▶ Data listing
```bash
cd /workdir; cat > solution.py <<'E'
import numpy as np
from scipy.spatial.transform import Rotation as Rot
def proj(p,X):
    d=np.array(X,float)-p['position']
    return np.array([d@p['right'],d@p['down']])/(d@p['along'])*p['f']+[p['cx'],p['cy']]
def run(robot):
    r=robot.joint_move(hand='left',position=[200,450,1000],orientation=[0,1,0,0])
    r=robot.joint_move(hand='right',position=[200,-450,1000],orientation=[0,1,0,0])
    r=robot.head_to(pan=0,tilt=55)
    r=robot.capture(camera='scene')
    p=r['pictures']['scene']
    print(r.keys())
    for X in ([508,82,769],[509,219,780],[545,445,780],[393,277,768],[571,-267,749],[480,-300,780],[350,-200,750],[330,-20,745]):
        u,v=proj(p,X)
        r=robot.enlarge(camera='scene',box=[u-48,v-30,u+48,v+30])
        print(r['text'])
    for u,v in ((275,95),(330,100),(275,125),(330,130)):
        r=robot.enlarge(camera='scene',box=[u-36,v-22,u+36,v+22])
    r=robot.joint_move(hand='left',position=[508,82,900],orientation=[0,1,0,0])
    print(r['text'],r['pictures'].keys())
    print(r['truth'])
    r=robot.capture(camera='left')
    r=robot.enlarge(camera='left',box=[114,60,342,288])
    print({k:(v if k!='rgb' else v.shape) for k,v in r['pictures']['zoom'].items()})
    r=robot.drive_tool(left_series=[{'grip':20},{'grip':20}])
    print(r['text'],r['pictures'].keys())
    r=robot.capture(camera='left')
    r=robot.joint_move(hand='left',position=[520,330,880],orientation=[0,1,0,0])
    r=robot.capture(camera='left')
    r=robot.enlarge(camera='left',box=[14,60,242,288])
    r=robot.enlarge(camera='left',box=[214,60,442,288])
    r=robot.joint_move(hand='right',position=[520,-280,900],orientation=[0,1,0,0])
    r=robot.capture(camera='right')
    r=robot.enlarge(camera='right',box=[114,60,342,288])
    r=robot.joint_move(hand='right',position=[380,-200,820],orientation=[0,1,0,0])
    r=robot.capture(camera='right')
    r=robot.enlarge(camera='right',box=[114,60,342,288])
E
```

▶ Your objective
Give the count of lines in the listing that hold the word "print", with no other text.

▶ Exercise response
6